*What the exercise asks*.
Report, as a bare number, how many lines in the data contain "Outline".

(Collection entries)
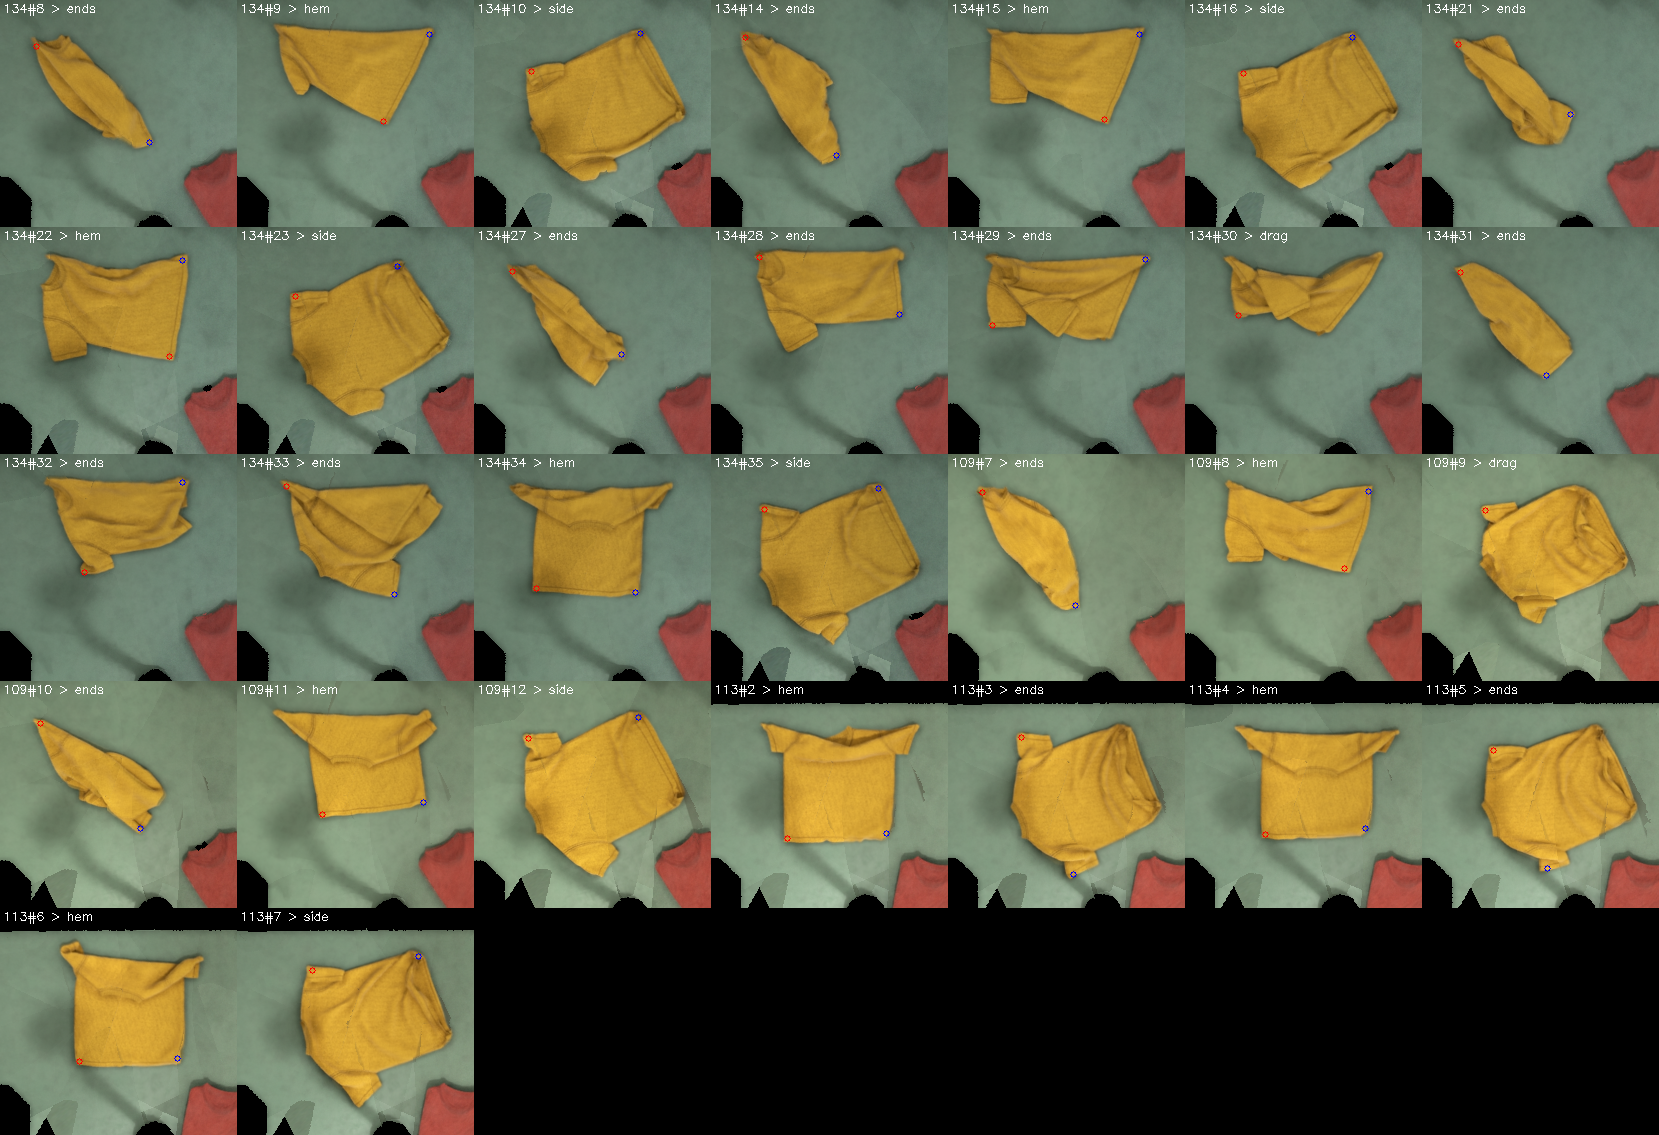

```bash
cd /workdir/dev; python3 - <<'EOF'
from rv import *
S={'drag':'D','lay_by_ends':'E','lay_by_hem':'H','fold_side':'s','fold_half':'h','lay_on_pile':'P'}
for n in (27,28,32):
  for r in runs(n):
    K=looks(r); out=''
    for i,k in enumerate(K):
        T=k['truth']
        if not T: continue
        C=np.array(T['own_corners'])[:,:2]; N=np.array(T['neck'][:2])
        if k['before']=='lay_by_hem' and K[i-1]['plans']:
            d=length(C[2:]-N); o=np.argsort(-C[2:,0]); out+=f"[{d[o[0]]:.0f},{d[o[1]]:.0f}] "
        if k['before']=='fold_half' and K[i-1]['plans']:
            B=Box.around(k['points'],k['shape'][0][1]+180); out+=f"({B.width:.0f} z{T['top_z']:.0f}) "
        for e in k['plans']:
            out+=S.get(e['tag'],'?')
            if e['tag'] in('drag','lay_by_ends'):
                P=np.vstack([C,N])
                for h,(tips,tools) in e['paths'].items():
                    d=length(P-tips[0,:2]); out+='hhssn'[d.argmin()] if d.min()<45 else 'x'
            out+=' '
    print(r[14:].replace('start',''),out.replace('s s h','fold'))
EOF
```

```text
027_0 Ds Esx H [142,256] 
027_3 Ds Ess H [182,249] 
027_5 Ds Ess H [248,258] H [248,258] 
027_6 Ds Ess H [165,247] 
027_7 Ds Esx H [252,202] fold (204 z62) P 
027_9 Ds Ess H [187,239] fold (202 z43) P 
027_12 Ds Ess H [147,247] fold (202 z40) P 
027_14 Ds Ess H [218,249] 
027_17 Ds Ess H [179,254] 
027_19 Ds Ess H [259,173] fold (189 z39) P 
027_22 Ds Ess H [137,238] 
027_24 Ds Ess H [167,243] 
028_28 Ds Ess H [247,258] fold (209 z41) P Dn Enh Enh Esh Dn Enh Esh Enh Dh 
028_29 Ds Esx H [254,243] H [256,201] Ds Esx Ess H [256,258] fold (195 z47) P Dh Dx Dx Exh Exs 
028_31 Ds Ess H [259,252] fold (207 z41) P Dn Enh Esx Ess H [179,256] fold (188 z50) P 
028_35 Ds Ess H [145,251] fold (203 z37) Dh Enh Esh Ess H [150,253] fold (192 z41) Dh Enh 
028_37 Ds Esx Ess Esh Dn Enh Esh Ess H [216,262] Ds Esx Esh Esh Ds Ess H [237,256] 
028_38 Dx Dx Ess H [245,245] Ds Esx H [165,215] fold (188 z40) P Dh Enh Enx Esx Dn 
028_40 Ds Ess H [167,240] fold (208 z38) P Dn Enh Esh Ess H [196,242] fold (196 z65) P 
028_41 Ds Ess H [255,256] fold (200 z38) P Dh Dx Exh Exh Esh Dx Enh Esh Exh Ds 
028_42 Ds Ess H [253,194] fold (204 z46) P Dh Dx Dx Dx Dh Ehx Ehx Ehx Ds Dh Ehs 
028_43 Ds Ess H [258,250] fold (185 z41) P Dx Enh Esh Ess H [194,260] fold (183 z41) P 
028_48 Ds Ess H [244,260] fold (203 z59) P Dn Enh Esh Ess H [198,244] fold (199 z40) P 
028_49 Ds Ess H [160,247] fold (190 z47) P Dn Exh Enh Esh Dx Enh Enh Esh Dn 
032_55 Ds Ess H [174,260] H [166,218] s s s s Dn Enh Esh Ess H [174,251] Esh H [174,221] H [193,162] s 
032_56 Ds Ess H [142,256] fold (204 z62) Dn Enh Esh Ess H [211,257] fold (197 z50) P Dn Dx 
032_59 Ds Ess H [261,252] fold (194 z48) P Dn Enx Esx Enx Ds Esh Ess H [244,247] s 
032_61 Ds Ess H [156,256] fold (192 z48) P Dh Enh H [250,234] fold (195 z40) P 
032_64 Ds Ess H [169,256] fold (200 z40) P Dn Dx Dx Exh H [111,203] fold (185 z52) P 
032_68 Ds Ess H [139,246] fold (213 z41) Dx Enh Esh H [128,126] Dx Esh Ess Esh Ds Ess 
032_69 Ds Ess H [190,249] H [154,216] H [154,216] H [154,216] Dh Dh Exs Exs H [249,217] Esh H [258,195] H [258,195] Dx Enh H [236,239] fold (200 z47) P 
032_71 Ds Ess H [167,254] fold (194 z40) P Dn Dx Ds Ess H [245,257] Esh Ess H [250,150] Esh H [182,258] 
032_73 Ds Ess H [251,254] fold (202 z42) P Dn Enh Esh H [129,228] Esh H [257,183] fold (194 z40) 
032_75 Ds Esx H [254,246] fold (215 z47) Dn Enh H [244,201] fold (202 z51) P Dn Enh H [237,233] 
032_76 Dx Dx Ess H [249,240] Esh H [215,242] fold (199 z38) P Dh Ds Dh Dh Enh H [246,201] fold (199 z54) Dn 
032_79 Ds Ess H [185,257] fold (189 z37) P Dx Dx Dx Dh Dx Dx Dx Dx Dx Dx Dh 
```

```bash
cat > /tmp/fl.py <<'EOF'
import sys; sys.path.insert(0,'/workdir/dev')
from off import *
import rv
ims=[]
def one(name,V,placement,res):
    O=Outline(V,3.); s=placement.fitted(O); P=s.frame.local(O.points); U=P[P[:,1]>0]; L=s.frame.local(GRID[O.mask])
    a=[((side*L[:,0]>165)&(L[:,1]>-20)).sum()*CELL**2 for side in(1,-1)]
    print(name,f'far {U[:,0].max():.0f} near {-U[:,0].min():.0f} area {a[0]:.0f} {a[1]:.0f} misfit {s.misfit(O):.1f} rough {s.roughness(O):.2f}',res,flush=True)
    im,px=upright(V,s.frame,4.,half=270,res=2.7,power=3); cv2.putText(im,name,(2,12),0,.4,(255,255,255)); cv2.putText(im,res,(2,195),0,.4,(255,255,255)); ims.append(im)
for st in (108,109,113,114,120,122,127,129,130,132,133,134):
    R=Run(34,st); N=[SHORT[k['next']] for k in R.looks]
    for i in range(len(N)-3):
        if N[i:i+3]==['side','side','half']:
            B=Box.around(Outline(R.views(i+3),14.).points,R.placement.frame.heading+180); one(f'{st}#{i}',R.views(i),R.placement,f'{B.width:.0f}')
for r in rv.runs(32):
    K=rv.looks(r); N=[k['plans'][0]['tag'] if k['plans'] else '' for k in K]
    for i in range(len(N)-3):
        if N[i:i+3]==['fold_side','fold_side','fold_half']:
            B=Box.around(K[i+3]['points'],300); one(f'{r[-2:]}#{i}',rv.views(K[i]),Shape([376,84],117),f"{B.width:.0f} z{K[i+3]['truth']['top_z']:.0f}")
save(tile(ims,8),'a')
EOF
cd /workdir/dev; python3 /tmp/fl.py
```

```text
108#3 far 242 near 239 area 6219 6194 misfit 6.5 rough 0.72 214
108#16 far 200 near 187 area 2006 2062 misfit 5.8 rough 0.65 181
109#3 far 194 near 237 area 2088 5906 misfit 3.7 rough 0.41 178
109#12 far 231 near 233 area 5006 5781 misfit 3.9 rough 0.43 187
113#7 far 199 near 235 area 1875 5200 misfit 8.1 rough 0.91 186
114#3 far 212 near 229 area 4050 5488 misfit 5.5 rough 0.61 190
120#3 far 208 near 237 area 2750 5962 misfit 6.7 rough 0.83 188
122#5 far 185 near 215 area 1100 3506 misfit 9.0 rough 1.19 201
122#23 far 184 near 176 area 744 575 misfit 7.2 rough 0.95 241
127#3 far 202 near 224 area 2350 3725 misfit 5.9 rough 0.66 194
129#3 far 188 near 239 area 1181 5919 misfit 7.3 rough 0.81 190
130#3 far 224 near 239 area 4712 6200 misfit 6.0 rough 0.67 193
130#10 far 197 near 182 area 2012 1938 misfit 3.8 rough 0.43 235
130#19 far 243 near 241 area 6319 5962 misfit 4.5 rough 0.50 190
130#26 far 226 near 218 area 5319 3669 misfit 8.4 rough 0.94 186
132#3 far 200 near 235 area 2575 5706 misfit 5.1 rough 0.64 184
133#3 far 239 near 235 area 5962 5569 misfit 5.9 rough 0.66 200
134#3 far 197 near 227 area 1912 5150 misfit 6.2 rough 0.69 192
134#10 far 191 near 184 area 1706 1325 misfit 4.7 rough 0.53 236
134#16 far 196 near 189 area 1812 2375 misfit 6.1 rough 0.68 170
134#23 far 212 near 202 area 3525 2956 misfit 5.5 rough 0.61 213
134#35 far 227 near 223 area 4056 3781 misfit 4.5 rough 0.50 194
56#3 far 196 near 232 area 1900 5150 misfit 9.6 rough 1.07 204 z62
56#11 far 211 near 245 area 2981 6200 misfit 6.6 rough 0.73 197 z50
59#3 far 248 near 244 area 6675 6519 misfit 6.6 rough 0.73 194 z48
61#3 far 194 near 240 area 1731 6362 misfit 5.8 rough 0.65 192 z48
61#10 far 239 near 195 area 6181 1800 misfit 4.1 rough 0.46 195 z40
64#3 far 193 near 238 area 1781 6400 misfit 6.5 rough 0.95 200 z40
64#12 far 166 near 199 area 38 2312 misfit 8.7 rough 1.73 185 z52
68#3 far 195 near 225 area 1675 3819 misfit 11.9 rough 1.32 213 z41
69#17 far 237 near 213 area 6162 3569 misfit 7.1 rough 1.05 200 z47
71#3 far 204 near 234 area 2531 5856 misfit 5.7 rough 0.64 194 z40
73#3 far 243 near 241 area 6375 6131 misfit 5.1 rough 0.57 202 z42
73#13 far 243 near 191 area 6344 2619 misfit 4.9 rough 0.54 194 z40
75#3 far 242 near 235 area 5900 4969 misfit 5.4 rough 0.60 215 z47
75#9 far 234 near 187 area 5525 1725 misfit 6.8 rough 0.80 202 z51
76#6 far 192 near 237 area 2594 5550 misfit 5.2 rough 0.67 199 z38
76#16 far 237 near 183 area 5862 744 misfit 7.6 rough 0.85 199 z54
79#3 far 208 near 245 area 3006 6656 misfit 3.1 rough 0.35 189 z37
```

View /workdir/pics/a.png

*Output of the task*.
2